Canadá
na União Europeia? O plano de tornar país associado ao bloco
A presidente da Comissão
Europeia anunciou seu apoio a propostas para que
o Canadá se torne o primeiro "membro associado" da União Europeia.
Ursula von der Leyen disse ao Parlamento
Europeu na quarta-feira (16/09) que quer trabalhar para "abrir as
portas" para o Canadá, o que envolveria laços mais estreitos em vários
setores-chave.
O país norte-americano enfrenta
atualmente relações tensas
com os EUA, agravadas por uma disputa comercial cada
vez mais acirrada.
Insistindo que não seria uma "parceria
contra ninguém", Von der Leyen não mencionou Donald Trump nominalmente.

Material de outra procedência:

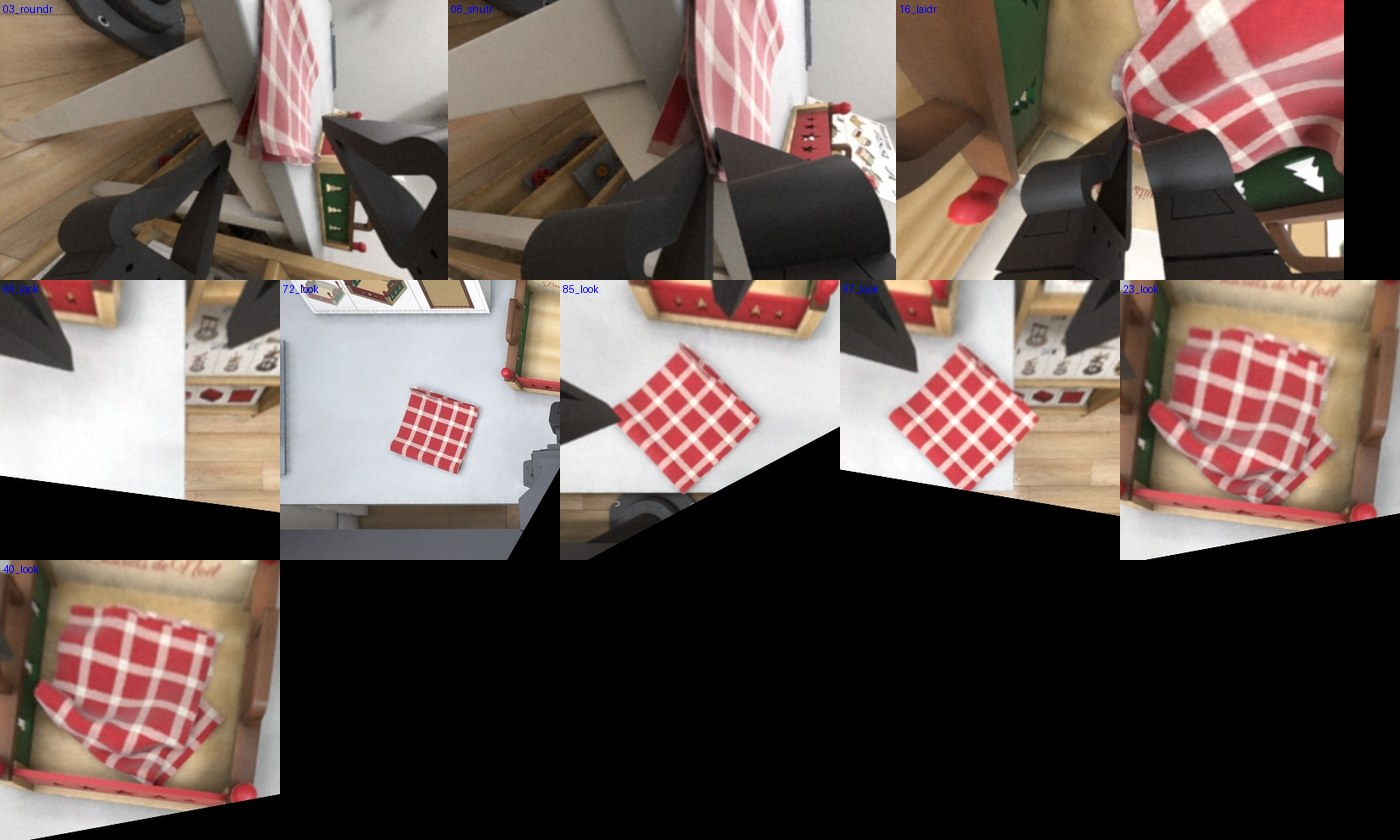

Mesmo assim, o presidente americano ameaçou cortar relações comerciais com a
União Europeia em resposta à proposta.
O primeiro-ministro canadense, Mark Carney,
mencionou, na semana passada, a busca de uma "aliança única" com a
União Europeia.
Carney esteve presente no discurso principal
anual em Estrasburgo e deverá discursar no Parlamento europeu nesta
quinta-feira (17/09).
As negociações comerciais entre o Canadá e os
EUA fracassaram no mês passado, desencadeando uma série de novas medidas
tarifárias. As repetidas declarações de Trump sobre tornar o Canadá um
"51º Estado" americano também contribuíram para alimentar a disputa
entre os vizinhos norte-americanos.
Von der Leyen afirmou no discurso sobre o
Estado da União Europeia que o bloco e o Canadá "enxergam o mundo com os
mesmos olhos", inclusive em temas que vão desde inteligência artificial
até mudanças climáticas e geopolítica.
"E estivemos unidos: na Ucrânia, na
defesa, nas matérias-primas e nas cadeias de abastecimento. Mas acima de
tudo... a Europa e o Canadá acreditam na democracia."
Ela acrescentou: "Parcerias são uma
escolha estratégica para a Europa. Mas também são uma resposta à fragmentação
do sistema internacional baseado em regras".
Ela não deu detalhes específicos sobre como
funcionaria uma possível adesão canadense, mas listou os setores de manufatura,
tecnologia, inteligência artificial (IA), defesa, energia, minerais críticos e
segurança econômica como áreas-chave para cooperação.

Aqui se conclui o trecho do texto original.